7. A rotomolded part according to claim 4 or 5, characterized in that the first ethylene copolymer is prepared with a single-site catalyst and the second ethylene copolymer is prepared with a Ziegler-Natta catalyst.
8. The polyethylene composition according to claim 1, characterized in that it has a comonomer content of less than 1.2 mol%, as determined by the FTIR method.
9. The polyethylene composition according to claim 1, characterized in that the first and second ethylene copolymers are copolymers of ethylene and 1-octene. 10.The polyethylene composition according to claim 1, characterized in that it is prepared by contacting ethylene and an alpha-olefin with a polymerization catalyst under solution polymerization conditions in at least two polymerization reactors.

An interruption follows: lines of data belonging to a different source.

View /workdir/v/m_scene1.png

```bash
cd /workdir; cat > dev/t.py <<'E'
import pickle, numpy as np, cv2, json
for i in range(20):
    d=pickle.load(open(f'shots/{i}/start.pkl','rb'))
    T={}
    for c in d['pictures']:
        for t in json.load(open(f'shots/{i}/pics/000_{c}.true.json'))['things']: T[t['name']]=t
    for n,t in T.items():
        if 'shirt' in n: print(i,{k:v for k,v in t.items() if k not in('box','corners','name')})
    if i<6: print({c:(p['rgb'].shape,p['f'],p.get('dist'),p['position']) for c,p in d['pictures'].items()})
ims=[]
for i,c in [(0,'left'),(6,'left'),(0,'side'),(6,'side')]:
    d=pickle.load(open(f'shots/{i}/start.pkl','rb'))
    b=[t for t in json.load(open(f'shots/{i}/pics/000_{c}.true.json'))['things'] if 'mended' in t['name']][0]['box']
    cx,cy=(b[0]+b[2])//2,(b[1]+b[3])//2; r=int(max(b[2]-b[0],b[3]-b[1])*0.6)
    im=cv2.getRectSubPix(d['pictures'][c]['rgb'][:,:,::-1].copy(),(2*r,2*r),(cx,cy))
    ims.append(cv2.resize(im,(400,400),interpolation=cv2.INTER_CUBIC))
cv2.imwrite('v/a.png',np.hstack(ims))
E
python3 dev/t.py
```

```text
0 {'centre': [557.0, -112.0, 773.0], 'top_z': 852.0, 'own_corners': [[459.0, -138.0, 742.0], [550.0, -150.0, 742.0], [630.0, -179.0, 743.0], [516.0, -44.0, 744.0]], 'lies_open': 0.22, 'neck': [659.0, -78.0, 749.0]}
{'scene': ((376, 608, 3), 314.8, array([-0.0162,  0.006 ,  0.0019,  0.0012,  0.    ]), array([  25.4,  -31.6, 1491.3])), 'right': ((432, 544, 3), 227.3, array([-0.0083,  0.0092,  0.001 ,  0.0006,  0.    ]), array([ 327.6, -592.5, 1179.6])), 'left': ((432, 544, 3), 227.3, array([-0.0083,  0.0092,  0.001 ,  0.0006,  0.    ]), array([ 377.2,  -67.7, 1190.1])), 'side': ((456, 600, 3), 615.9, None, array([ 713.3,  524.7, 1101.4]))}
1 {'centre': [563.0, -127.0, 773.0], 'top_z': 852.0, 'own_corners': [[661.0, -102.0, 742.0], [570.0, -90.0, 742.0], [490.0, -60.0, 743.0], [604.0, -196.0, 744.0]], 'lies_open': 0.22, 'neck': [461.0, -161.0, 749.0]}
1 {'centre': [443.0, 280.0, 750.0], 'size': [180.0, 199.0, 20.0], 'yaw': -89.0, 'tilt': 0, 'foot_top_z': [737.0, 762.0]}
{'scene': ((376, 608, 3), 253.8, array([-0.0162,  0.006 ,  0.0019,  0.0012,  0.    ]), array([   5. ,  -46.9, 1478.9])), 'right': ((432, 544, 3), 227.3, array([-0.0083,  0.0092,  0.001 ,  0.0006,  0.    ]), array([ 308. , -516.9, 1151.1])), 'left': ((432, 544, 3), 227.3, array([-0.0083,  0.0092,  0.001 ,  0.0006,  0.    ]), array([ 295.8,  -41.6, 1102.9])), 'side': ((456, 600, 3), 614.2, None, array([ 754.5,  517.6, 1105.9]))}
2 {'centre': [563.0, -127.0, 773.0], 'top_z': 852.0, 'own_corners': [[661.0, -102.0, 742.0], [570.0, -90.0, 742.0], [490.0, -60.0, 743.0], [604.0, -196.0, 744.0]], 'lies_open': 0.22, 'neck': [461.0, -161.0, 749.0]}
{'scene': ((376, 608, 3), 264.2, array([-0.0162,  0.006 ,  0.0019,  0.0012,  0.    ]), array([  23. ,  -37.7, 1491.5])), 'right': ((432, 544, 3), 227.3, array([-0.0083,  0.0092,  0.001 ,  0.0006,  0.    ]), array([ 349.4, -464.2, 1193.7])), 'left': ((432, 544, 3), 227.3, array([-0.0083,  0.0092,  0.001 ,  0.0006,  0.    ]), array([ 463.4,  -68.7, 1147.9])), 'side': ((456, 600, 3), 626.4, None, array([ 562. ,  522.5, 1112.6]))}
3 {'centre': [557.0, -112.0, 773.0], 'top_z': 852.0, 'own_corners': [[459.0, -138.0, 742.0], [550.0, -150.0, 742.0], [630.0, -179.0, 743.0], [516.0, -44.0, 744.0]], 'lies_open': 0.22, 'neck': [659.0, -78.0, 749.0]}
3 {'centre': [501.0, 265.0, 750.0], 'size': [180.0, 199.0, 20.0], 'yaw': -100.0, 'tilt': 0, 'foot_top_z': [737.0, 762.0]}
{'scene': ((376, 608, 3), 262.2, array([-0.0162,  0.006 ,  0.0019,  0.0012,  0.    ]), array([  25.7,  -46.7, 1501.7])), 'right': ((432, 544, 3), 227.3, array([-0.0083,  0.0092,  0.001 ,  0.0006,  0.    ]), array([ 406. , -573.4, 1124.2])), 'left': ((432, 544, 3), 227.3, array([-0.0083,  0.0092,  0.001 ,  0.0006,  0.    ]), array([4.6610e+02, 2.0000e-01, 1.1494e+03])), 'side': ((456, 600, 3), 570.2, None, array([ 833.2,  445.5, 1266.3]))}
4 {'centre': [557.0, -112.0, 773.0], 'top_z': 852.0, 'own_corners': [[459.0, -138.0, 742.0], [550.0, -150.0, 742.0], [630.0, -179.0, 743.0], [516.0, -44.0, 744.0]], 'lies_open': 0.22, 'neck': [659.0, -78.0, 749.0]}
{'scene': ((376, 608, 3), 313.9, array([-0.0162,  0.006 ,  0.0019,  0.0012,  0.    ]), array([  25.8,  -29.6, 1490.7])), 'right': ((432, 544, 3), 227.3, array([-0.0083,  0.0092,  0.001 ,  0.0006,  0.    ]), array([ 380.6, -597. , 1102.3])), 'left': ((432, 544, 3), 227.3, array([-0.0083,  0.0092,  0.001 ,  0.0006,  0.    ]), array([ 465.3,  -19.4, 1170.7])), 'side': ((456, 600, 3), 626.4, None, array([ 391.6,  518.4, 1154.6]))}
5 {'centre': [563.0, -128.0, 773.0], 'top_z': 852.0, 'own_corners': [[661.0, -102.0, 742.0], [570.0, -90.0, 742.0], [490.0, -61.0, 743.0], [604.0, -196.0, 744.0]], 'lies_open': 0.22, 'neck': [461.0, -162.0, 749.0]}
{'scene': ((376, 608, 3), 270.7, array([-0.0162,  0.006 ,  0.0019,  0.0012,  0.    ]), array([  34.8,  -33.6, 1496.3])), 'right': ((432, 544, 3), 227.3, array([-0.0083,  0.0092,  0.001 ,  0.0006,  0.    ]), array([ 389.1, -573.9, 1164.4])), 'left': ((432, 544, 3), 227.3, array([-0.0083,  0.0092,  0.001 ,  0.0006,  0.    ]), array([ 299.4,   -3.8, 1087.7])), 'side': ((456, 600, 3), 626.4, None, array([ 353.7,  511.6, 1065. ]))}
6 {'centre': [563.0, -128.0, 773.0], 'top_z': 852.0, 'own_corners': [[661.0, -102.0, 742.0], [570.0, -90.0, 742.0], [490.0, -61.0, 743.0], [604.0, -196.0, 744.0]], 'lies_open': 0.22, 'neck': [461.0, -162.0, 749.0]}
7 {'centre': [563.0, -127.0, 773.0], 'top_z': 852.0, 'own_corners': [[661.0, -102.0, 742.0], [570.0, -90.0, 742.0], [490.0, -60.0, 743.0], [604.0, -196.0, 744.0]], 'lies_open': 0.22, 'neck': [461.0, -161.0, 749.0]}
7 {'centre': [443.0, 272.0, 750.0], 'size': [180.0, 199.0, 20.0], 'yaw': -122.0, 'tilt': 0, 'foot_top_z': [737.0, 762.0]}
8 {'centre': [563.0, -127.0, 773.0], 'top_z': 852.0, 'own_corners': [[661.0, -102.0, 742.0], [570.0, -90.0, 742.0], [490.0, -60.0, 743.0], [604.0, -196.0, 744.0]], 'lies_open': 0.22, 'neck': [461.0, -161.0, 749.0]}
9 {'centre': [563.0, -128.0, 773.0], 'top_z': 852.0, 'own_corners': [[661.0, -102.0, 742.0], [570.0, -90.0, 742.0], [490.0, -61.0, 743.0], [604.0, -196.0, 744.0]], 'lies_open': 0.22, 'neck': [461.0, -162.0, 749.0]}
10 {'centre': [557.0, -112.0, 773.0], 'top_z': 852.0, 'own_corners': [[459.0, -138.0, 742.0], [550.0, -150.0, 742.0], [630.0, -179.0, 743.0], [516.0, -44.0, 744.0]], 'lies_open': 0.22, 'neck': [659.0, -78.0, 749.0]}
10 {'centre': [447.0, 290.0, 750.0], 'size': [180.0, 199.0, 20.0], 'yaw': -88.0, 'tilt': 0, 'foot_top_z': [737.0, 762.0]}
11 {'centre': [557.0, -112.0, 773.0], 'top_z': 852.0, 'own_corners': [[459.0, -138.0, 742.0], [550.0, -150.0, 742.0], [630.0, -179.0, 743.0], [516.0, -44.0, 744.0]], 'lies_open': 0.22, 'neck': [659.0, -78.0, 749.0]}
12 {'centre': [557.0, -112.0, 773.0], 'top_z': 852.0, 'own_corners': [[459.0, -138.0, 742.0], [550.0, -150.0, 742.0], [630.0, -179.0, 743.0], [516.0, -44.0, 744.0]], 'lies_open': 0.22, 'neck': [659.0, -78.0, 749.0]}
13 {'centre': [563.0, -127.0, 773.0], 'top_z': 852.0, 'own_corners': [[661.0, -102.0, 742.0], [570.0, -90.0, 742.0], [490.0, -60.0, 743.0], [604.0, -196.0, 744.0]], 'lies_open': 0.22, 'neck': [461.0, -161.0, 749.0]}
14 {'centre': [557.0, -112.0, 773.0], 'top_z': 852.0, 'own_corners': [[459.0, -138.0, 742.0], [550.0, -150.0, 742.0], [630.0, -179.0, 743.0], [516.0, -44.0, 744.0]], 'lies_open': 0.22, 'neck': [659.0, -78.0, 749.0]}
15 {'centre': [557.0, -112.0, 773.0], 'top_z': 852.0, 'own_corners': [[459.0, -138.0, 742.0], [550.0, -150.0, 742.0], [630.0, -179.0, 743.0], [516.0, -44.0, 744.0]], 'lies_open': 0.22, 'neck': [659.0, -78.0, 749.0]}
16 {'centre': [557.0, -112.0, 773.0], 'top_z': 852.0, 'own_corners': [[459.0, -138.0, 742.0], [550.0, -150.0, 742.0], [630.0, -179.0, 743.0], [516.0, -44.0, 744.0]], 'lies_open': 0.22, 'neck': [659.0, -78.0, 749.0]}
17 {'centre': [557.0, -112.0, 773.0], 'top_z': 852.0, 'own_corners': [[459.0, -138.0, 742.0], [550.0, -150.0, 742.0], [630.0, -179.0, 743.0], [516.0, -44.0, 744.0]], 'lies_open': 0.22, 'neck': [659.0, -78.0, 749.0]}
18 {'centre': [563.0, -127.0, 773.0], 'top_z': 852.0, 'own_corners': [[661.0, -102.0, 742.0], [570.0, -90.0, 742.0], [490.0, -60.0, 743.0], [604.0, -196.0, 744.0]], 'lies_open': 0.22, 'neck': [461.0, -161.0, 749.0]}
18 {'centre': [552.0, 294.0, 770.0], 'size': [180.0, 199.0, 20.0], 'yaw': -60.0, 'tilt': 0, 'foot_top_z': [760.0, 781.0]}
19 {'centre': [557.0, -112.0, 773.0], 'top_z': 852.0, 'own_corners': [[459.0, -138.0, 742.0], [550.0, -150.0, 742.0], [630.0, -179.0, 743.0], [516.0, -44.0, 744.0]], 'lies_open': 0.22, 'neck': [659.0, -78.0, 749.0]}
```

11. A process for the production of hollow polyolefin articles, characterized in that it comprises loading the bimodal polyethylene composition according to claim 1 into a mold, heating this mold in an oven to more than 280°C, so that the stabilized polyolefin melts, rotating the mold about at least two axes, spreading the plastic material towards the walls, cooling the mold while it continues to rotate, opening it, and removing the resulting hollow article 5.